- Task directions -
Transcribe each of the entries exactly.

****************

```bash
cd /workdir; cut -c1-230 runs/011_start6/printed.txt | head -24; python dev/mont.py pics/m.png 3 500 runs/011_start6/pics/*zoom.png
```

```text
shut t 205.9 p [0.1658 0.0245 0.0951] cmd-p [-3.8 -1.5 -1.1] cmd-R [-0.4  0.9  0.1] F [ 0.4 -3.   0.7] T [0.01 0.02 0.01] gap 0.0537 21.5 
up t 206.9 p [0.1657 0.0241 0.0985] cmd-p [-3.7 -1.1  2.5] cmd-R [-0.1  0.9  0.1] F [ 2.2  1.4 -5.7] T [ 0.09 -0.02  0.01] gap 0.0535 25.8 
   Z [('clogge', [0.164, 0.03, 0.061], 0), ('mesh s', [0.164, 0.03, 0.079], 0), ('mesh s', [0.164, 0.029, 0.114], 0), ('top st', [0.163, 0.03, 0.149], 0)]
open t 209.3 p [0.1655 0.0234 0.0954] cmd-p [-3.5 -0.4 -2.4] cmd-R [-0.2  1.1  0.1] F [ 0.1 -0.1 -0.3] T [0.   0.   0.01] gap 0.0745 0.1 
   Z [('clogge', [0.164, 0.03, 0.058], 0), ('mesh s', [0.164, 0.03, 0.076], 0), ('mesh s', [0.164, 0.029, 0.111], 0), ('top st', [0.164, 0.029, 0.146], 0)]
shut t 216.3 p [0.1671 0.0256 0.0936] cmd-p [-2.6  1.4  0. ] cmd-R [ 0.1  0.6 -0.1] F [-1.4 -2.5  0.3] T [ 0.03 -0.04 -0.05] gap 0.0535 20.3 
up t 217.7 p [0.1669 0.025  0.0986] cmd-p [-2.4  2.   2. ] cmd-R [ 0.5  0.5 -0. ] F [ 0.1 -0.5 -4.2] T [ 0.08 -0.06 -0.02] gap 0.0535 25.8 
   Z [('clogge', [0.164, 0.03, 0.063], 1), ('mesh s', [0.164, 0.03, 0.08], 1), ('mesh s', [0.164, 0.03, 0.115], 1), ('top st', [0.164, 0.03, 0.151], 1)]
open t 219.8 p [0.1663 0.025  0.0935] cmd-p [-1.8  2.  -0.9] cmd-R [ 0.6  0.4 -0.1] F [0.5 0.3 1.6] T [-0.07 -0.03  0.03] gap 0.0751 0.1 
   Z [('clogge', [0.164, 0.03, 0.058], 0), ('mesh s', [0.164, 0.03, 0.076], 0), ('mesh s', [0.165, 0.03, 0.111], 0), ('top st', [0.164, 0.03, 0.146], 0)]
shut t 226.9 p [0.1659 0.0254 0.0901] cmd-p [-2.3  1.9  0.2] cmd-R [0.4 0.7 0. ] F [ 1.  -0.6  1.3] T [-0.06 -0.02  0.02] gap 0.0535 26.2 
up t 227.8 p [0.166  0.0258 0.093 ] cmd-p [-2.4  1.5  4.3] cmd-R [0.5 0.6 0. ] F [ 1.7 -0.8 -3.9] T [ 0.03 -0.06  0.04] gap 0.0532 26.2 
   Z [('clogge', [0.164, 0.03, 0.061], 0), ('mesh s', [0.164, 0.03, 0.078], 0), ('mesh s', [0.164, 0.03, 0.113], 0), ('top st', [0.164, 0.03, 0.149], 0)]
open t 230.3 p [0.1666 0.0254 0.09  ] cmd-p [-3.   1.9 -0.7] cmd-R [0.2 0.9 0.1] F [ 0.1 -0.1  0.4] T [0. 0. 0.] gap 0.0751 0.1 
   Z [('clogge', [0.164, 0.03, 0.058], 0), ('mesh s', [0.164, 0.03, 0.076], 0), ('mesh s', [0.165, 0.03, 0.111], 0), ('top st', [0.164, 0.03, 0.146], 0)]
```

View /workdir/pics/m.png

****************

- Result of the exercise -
```bash
cd /workdir; cut -c1-230 runs/011_start6/printed.txt | head -24; python dev/mont.py pics/m.png 3 500 runs/011_start6/pics/*zoom.png
```

```text
shut t 205.9 p [0.1658 0.0245 0.0951] cmd-p [-3.8 -1.5 -1.1] cmd-R [-0.4  0.9  0.1] F [ 0.4 -3.   0.7] T [0.01 0.02 0.01] gap 0.0537 21.5 
up t 206.9 p [0.1657 0.0241 0.0985] cmd-p [-3.7 -1.1  2.5] cmd-R [-0.1  0.9  0.1] F [ 2.2  1.4 -5.7] T [ 0.09 -0.02  0.01] gap 0.0535 25.8 
   Z [('clogge', [0.164, 0.03, 0.061], 0), ('mesh s', [0.164, 0.03, 0.079], 0), ('mesh s', [0.164, 0.029, 0.114], 0), ('top st', [0.163, 0.03, 0.149], 0)]
open t 209.3 p [0.1655 0.0234 0.0954] cmd-p [-3.5 -0.4 -2.4] cmd-R [-0.2  1.1  0.1] F [ 0.1 -0.1 -0.3] T [0.   0.   0.01] gap 0.0745 0.1 
   Z [('clogge', [0.164, 0.03, 0.058], 0), ('mesh s', [0.164, 0.03, 0.076], 0), ('mesh s', [0.164, 0.029, 0.111], 0), ('top st', [0.164, 0.029, 0.146], 0)]
shut t 216.3 p [0.1671 0.0256 0.0936] cmd-p [-2.6  1.4  0. ] cmd-R [ 0.1  0.6 -0.1] F [-1.4 -2.5  0.3] T [ 0.03 -0.04 -0.05] gap 0.0535 20.3 
up t 217.7 p [0.1669 0.025  0.0986] cmd-p [-2.4  2.   2. ] cmd-R [ 0.5  0.5 -0. ] F [ 0.1 -0.5 -4.2] T [ 0.08 -0.06 -0.02] gap 0.0535 25.8 
   Z [('clogge', [0.164, 0.03, 0.063], 1), ('mesh s', [0.164, 0.03, 0.08], 1), ('mesh s', [0.164, 0.03, 0.115], 1), ('top st', [0.164, 0.03, 0.151], 1)]
open t 219.8 p [0.1663 0.025  0.0935] cmd-p [-1.8  2.  -0.9] cmd-R [ 0.6  0.4 -0.1] F [0.5 0.3 1.6] T [-0.07 -0.03  0.03] gap 0.0751 0.1 
   Z [('clogge', [0.164, 0.03, 0.058], 0), ('mesh s', [0.164, 0.03, 0.076], 0), ('mesh s', [0.165, 0.03, 0.111], 0), ('top st', [0.164, 0.03, 0.146], 0)]
shut t 226.9 p [0.1659 0.0254 0.0901] cmd-p [-2.3  1.9  0.2] cmd-R [0.4 0.7 0. ] F [ 1.  -0.6  1.3] T [-0.06 -0.02  0.02] gap 0.0535 26.2 
up t 227.8 p [0.166  0.0258 0.093 ] cmd-p [-2.4  1.5  4.3] cmd-R [0.5 0.6 0. ] F [ 1.7 -0.8 -3.9] T [ 0.03 -0.06  0.04] gap 0.0532 26.2 
   Z [('clogge', [0.164, 0.03, 0.061], 0), ('mesh s', [0.164, 0.03, 0.078], 0), ('mesh s', [0.164, 0.03, 0.113], 0), ('top st', [0.164, 0.03, 0.149], 0)]
open t 230.3 p [0.1666 0.0254 0.09  ] cmd-p [-3.   1.9 -0.7] cmd-R [0.2 0.9 0.1] F [ 0.1 -0.1  0.4] T [0. 0. 0.] gap 0.0751 0.1 
   Z [('clogge', [0.164, 0.03, 0.058], 0), ('mesh s', [0.164, 0.03, 0.076], 0), ('mesh s', [0.165, 0.03, 0.111], 0), ('top st', [0.164, 0.03, 0.146], 0)]
```

View /workdir/pics/m.png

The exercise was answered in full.